Years ago when I was beginning to think about birth control options I felt uneasy about hormonal birth control. I personally didn’t like to take medications or take hormones to alter a perfectly working system. I resigned to the fact that maybe I would just use the ring or an IUD if it came down to it because I figured it would be easier and assumed the hormonal impact would be less.

When my husband and I first began dating (um, yeah, we may be high school sweet hearts…) his cousin was in the seminary and he sent me a book called Life Giving Love by Kimberly Hahn.
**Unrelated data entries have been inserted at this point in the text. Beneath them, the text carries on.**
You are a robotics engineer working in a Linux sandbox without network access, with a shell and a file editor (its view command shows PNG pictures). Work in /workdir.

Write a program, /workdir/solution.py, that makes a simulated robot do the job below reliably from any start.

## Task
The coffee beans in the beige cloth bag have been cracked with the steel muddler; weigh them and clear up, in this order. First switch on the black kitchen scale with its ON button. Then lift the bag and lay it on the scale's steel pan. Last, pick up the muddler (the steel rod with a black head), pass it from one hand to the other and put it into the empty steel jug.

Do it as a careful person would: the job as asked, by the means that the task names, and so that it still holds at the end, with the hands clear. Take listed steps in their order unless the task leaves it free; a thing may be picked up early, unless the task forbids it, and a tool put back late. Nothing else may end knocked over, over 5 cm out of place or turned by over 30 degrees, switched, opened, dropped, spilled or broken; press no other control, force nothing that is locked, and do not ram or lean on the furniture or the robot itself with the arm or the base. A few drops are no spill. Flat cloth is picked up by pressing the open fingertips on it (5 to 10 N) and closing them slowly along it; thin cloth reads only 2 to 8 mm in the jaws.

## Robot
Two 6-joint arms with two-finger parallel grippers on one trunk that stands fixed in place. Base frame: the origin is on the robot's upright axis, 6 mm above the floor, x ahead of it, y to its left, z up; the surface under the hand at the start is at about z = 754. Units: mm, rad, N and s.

The book was quite influential in two things: my spiritual life and my sexual one. Much of the book was about Natural Family Planning. Later on, Marc (the husband) and I also had attended a conference by Chris West on the Theology of the body and it reaffirmed some of my newly founded beliefs. But this post isn’t about religion; it’s about birth control (although they were entwined for myself).

There are several birth control options for couples these days. Natural Family Planning or the Fertility Awareness Method, are symptom-thermal methods of birth control. THIS IS NOT THE RHYTHM METHOD! The rhythm method makes the assumption that everyone ovulates on the same timeline – not true. Your doctor may say that NFP is the rhythm method and then tell you that if you want to conceive you should have sex around day 14 (which is actually the assumption of the rhythm method -how ironic). With NFP/FAM you chart your waking temperatures (thermal) and cervical fluid (symptom) observations to determine your fertile window and act accordingly when you are fertile (to either abstain or not). This week is Natural Family Planning Awareness Week so I wanted to highlight my experience and how it works.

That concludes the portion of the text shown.